Immunolocalization of ASIC1 in DRG. (A) Staining with ASIC1 antibody. (B) Double staining with ASIC1 (green) and monoclonal antiperipherin (red). (C) Double staining with ASIC1 (green) and monoclonal antineurofilament 200 (red). (D) Section of sciatic nerve labeled with ASIC1 (green) and monoclonal antineurofilament 200 (red).
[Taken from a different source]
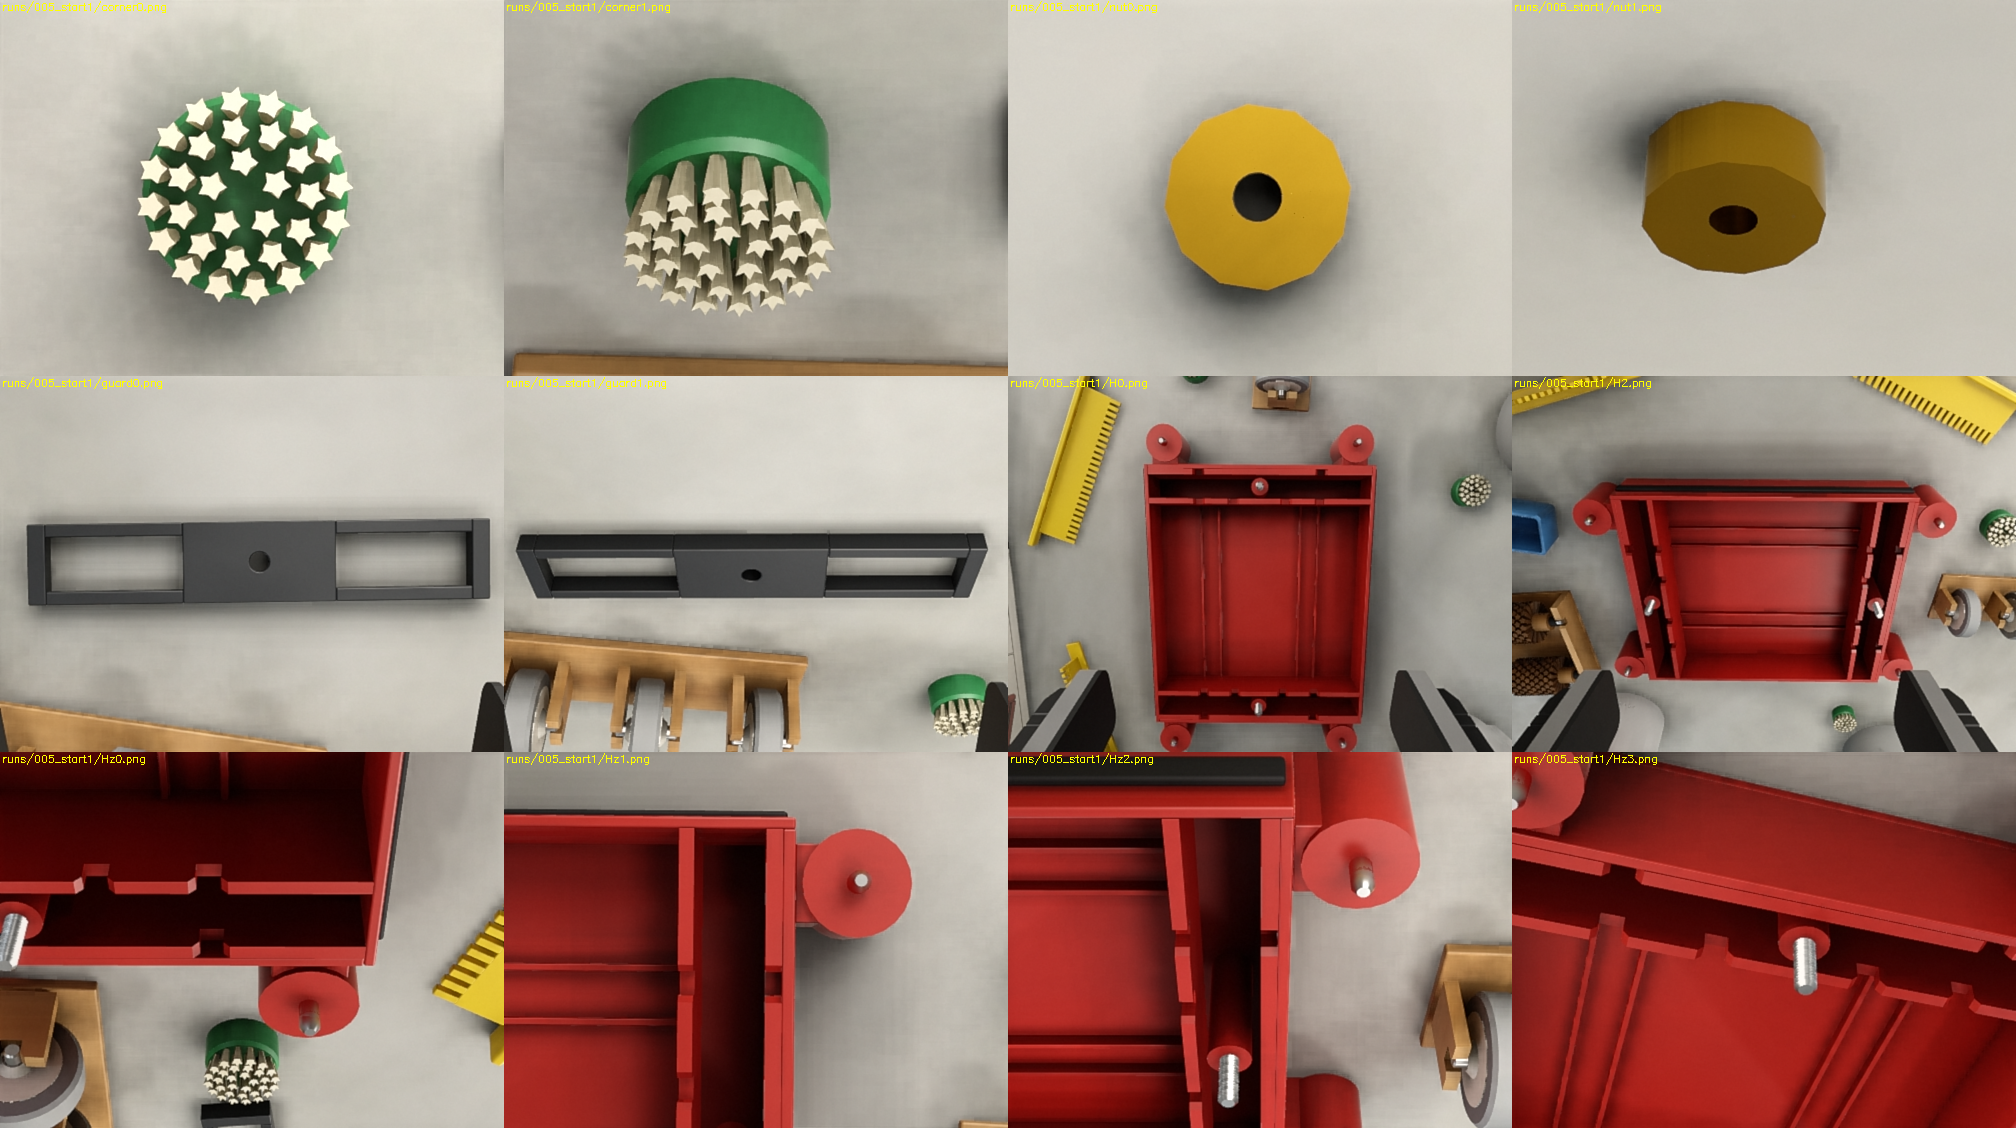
ASIC1 localizes to small-, medium-, and large-diameter cells and overlaps with peripherin or neurofilament 200. In sciatic nerve ASIC1 stains the plasmalemma of axons.

Figure 5

Immunolocalization of ASIC2 and ASIC3 in DRG. (A) Staining of DRG with ASIC2-N antibody; (B) staining with ASIC2-C; (C) double staining with ASIC2-N (red) and ASIC2-C (green); (D) double staining with ASIC3 (green) and anti-peripherin monoclonal antibody (red) or with (E) antineurofilament 200 monoclonal antibody (red). (F) Double staining with ASIC2-C (green) and ASIC3 (red) antibodies.

Figure 6

Representative examples of acid-activated currents in oocytes injected with different ASIC cRNAs and in freshly isolated neurons from DRG. Recordings were obtained from outside-out patches held at −40 mV. Bars above traces indicate the change in pH₀. The spikes in the records are artifacts introduced by the change of solution. Bars indicate the scale for time and current amplitudes. Currents from ASIC1 (A), ASIC2 (B), ASIC3 (C), and ASIC2–3 (D) expressed in oocytes. (E) Currents with characteristics of ASIC1 in small cells from DRG. (F) Currents with characteristics of ASIC2–3 in medium-large DRG cells.

Figure 7

Frequency of ASIC channels in DRG neurons. Stack columns represent the frequency of finding various types of ASICs in outside-out patches from freshly isolated DRG cells. Cells were classified as small or medium-large by visual inspection under the microscope of the patch-clamp setup. Channels were assigned to categories according to the properties of inactivation, single channel kinetics, current sublevels, and block by ruthenium red. The conditions of the experiments were the same as in oocytes.

Figure 8

Dose-response curves of activation and inactivation of ASIC1 by increasing [H⁺]_o. Whole-cell currents from oocytes expressing ASIC1 were recorded with the two-microelectrode voltage-clamp technique. (Left) Currents induced by stepwise decrease in pH_o were normalized to the maximal value obtained when the pH_o was rapidly changed from 7.4 to 4.0. The solid line represents the fit of the data to the equation I_Max = 1/(1 + [(K_d/pH_o)^N] with values for K_d of 5.3 and N of 1.3. (Right) Currents induced by changing the bath solution from progressively more acidic conditioning pH_o values to a constant pH_o of 5.0. Data points represent the mean ± SD of at least four oocytes.